I am trying to organize printing for a set of types the following way: a generic function returns a string representation, then show for the supertype just prints it. MWE:

abstract type MyAbstractFun <: Function end
Base.show(io::IO, f::MyAbstractFun) = println(io, representation(f))
struct One <: MyAbstractFun end
(::One)(x) = x+1
representation(::One) = "just adds one"

but then evaluating at the REPL (ie going through display) gives me the standard printing from Base, while show works correctly:

julia> One()
(::One) (generic function with 1 method)

julia> show(One())
just adds one

Is this a bug, or am I doing something wrong?
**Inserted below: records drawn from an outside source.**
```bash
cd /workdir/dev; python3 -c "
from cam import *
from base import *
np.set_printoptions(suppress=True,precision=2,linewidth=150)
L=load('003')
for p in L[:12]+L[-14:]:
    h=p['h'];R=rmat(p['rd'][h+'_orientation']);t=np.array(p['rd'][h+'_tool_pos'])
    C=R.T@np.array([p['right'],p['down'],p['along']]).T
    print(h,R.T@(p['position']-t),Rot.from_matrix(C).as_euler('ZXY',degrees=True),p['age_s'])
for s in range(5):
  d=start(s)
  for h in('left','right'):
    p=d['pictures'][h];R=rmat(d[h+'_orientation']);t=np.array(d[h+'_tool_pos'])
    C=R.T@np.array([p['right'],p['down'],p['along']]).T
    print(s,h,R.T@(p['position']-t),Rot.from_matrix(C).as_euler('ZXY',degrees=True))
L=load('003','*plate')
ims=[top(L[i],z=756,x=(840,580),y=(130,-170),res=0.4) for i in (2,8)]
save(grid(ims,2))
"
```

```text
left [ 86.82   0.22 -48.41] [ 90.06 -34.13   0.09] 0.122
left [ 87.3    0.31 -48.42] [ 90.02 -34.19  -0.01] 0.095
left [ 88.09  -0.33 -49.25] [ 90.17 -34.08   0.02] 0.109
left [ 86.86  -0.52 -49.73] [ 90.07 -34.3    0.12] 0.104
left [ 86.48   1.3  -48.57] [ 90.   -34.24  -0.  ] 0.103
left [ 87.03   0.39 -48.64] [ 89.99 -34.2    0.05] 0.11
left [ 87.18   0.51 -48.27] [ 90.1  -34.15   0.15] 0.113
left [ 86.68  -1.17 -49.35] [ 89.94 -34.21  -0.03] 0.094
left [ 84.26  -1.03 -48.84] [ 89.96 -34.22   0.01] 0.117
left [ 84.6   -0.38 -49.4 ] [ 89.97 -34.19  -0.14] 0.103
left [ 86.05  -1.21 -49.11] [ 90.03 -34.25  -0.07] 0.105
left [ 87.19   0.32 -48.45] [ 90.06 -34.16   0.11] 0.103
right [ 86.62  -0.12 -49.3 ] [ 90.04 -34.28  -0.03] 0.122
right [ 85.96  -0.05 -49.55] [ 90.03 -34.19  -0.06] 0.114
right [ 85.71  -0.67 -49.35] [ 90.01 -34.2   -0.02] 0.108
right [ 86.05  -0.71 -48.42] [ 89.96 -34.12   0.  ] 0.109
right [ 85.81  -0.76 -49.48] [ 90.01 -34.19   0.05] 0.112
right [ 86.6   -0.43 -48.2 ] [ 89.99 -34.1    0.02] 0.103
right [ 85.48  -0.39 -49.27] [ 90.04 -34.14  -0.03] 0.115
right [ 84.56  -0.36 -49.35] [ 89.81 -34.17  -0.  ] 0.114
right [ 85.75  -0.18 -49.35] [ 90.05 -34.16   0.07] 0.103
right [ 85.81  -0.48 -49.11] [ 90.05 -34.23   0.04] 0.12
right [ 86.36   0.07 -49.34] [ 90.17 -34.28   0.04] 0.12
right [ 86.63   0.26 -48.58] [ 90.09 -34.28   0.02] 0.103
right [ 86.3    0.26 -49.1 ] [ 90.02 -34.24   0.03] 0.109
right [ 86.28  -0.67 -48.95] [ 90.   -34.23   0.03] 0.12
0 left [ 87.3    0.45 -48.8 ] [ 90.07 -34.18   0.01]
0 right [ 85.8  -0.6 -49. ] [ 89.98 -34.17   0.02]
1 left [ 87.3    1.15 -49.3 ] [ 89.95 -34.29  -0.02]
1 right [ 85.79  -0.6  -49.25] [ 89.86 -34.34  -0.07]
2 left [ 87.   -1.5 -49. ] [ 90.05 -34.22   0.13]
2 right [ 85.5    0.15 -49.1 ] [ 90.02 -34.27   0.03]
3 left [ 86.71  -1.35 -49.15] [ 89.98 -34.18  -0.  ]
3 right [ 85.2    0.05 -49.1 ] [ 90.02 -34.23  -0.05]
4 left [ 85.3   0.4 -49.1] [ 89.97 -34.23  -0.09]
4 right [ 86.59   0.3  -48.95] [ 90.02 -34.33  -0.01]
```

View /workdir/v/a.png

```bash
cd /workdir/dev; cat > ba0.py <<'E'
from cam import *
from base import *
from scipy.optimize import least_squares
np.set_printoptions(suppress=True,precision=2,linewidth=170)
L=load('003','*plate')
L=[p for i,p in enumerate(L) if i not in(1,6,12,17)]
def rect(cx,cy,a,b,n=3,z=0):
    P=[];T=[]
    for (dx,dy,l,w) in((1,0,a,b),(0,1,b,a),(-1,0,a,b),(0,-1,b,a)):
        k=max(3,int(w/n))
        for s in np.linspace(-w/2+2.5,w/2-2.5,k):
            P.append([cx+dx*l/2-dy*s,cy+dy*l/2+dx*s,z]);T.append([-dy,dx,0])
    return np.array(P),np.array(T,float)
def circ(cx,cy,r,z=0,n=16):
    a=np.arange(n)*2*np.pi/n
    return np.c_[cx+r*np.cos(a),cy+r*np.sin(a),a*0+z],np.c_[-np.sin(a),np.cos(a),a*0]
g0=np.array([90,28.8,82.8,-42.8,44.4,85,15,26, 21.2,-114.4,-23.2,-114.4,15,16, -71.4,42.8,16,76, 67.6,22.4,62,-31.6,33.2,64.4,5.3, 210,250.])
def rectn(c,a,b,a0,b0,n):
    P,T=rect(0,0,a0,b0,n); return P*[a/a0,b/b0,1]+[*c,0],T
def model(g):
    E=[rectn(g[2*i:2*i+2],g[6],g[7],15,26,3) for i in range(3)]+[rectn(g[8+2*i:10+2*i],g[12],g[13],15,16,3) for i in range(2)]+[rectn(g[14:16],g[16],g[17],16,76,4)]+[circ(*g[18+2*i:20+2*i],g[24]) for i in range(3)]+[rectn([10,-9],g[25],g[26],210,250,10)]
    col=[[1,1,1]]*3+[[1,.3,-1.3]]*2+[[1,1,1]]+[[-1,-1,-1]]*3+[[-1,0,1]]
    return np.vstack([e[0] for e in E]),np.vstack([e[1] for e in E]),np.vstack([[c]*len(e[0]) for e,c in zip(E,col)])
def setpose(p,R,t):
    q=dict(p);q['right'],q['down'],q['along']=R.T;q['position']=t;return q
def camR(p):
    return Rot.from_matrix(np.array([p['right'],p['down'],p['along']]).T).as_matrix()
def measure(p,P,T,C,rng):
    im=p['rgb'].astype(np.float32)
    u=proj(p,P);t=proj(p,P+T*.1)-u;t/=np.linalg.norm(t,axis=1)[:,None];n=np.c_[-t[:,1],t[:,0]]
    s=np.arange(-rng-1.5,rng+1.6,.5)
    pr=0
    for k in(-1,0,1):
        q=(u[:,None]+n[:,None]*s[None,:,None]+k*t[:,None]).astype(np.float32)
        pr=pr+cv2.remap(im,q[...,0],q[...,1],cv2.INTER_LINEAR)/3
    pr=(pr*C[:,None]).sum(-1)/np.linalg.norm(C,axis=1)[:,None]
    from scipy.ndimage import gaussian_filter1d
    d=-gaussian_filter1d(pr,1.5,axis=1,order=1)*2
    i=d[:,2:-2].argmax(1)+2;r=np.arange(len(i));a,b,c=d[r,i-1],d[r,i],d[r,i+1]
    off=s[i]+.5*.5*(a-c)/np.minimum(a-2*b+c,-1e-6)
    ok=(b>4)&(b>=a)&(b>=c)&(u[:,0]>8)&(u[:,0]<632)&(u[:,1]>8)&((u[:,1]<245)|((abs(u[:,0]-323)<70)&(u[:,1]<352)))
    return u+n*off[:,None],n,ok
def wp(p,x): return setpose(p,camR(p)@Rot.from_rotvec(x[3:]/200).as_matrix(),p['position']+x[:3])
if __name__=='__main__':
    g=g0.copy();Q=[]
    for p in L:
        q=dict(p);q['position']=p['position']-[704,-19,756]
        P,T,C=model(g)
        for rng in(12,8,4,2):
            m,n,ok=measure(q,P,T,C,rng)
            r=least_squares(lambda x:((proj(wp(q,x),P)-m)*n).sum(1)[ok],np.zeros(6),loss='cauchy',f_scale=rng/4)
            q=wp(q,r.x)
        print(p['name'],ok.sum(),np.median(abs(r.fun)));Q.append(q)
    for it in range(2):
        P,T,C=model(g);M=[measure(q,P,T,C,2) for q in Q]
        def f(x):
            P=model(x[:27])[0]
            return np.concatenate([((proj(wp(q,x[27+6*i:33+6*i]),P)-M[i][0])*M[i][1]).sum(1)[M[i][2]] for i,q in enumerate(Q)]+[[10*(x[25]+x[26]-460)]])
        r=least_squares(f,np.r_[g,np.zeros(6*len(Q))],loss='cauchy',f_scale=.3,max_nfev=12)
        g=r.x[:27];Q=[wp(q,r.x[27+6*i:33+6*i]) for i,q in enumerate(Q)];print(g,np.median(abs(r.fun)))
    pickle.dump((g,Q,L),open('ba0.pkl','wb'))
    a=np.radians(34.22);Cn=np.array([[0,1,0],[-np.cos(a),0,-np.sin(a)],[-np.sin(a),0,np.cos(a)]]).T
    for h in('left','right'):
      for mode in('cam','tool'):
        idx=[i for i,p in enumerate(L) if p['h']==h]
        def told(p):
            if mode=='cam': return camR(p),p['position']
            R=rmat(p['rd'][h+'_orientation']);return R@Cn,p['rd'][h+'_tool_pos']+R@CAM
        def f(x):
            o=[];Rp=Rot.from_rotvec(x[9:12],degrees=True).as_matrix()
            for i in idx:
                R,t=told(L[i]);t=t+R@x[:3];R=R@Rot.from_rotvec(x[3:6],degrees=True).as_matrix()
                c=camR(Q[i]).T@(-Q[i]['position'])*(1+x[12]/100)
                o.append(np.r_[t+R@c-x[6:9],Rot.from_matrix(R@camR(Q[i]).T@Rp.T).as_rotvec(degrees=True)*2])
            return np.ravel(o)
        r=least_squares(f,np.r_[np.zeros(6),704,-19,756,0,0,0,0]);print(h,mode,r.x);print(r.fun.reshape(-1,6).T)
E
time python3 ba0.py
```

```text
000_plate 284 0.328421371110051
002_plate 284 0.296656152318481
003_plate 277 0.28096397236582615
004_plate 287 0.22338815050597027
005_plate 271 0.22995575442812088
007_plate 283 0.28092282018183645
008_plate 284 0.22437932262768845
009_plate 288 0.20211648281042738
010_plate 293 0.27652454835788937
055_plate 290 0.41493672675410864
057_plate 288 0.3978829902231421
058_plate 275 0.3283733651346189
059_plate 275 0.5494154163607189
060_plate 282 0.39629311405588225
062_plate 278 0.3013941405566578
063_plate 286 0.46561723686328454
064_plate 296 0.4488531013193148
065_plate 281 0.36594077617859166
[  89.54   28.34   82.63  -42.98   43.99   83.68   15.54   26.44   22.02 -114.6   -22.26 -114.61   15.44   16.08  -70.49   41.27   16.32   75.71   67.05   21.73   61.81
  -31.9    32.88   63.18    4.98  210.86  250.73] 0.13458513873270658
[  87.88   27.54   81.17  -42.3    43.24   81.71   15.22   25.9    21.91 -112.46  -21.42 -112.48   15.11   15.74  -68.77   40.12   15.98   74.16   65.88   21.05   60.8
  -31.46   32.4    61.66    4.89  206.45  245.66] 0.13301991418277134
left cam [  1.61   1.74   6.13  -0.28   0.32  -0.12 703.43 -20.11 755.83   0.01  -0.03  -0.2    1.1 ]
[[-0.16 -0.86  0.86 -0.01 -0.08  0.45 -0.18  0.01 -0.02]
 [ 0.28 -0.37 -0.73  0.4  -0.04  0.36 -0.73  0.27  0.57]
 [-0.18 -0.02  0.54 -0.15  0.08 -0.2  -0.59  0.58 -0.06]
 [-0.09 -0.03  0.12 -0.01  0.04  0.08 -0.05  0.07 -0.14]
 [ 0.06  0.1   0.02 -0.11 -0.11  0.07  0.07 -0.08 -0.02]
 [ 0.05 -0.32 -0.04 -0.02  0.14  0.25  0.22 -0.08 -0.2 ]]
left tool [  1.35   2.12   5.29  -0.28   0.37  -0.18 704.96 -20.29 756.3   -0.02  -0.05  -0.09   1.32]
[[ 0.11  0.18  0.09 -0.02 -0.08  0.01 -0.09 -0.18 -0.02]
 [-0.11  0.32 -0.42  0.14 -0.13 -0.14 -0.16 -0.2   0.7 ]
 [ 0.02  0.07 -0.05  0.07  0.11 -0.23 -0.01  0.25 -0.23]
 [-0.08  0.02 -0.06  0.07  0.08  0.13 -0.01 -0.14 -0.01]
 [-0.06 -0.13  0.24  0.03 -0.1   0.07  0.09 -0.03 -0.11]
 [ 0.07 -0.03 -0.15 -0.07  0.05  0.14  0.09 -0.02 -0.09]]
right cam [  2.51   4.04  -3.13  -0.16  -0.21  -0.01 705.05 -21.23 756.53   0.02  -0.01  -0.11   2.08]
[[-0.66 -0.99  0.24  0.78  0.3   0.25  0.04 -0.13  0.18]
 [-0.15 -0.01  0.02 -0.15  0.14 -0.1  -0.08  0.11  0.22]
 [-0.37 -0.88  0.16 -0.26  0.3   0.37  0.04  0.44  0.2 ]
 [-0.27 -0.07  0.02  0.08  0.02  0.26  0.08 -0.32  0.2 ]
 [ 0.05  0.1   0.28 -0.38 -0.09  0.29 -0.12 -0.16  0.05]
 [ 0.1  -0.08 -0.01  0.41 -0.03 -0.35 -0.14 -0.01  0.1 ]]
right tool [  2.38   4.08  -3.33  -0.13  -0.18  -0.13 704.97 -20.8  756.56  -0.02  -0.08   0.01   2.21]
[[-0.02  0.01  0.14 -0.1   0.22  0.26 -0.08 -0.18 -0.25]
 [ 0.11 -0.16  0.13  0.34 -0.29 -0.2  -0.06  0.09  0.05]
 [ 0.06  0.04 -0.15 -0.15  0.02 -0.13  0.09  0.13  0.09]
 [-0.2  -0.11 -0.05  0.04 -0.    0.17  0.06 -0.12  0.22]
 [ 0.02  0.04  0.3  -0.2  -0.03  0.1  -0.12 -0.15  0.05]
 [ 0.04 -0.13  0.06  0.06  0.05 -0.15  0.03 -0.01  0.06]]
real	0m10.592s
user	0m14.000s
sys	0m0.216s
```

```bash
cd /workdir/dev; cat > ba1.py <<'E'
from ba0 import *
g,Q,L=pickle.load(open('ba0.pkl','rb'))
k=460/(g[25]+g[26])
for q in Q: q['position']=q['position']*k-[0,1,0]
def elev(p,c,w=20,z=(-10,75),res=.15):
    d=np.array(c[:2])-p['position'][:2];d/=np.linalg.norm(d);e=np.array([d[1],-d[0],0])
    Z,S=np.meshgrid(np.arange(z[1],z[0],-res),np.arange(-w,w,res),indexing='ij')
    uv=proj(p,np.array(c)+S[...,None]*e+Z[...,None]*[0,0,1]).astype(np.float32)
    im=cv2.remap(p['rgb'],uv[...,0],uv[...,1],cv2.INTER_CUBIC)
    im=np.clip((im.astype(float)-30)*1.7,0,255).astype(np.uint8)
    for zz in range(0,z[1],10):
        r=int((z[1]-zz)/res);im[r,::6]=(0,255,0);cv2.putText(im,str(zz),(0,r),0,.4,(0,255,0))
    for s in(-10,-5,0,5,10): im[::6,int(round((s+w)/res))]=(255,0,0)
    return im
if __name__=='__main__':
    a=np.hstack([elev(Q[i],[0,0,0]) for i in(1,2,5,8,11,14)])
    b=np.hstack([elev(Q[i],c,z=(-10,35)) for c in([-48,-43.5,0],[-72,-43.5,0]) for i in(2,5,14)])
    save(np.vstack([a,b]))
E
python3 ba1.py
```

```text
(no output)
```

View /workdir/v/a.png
REPL output for subtype of Function
#2
Base.show(io::IO, ::MIME"text/plain", f::MyAbstractFun) = println(io, representation(f))

#3

Thanks. However, the documentation is confusing since it suggests that the two-argument show method would be sufficient (which it is, when Function is not a supertype, in which case show(io::IO, ::MIME"text/plain", ::Function) is called).


#4

I’m not sure what is confusing. It says that you can change the behavior of show when e.g. it is in the repl by defining show for the mime type. And you inherit from a type that does this. If you didn’t want the functionality from the type, why did you inherit from it?


#5

The confusing part is the following: the manual suggests that show(::IO, ::MyType) be used for basic custom printing, and the 3-argument show is only necessary for multi-line formats. Which is true, except when the MyType <: T and the 3-argument show is defined for T. In which case the 2-argument show is not called by display.